We are bullish and current shareholders of Tekna as we believe the Company is in the early innings of a multi-year super cycle as demand for their advanced metal materials and PlasmicSonic systems grow across applications in 3D printing, consumer electronics, aerospace, and medical. See latest Tekna reports.
However, Tekna remains in a legal dispute with Advanced Powders & Coatings (AP&C), a subsidiary of GE, where AP&C alleges Tekna is infringing on their patent for the production of titanium powder via plasma atomization (Tekna patent). While the court case was completed in 4Q22, Tekna is currently waiting on the verdict and we believe a decision will be made in the coming months. GE acquired AP&C when they acquired Arcam in 2016, which is an OEM of electron beam additive manufacturing systems. AP&C acquired the patent in question when they bought PyroGenesis, which developed a plasma atomization process to produce metal powders.
Different Scenarios
If the verdict goes in favor of Tekna, we believe it represents a meaningful relief catalyst for shares. We also believe it may open up Tekna as a premier acquisition candidate, given the Company’s leadership in plasma atomization and relationships with leading aerospace and consumer electronic companies.
If the verdict does not go in favor of Tekna, we expect shares to see a meaningful sell off as there is material risk that the Company’s production and sales of titanium powder may be restricted in the near term. Materials accounted for ~62% of total sales in 2023, and we assume titanium sales accounted for at least 50% of those sales. In addition, the Company’s low cash position ($10M as of 1Q24) becomes increasingly concerning if this dispute is not won. Per Tekna’s 2022 Prospectus, the Company may incur costs related to the payment of historic royalty for titanium powder sold under the disputed patent.
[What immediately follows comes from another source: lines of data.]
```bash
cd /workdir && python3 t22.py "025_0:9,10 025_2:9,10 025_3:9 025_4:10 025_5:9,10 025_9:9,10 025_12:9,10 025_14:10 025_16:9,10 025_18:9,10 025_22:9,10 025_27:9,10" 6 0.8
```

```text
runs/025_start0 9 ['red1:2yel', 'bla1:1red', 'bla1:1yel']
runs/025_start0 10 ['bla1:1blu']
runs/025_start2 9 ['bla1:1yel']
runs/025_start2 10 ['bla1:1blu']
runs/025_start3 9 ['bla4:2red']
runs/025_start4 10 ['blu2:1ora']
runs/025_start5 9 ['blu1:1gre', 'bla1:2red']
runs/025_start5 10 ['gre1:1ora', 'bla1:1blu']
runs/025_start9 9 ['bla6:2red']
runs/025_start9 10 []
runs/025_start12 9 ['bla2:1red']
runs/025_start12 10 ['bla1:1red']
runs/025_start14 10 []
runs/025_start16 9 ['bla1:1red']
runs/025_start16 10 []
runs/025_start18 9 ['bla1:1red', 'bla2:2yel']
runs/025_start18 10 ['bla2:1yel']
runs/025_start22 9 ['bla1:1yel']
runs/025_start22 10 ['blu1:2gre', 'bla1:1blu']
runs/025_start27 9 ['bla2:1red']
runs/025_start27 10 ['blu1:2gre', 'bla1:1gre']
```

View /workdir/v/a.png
We are not attorneys, and admit patent infringement cases are challenging. We estimate the verdict has a 50/50 chance of going in Tekna’s favor. That said, given Tekna has had 18+ months since the court case concluded, we believe the Company has implemented workarounds to limit longer term disruptions if they lose the verdict. We are willing to remain shareholders given the traction Tekna has had over the last 18 months with aerospace and new consumer electronic customers. We specifically remain upbeat on the consumer electronics opportunity, and view Tekna as an indirect AI play as we highlight in our note here. Tekna laid out upbeat longer term financial targets on their 1Q24 earnings call, which were in-line with our estimates heading into earnings. If Tekna executes on 70% of their long-term revenue target, we believe it can translate into material upside for shareholders.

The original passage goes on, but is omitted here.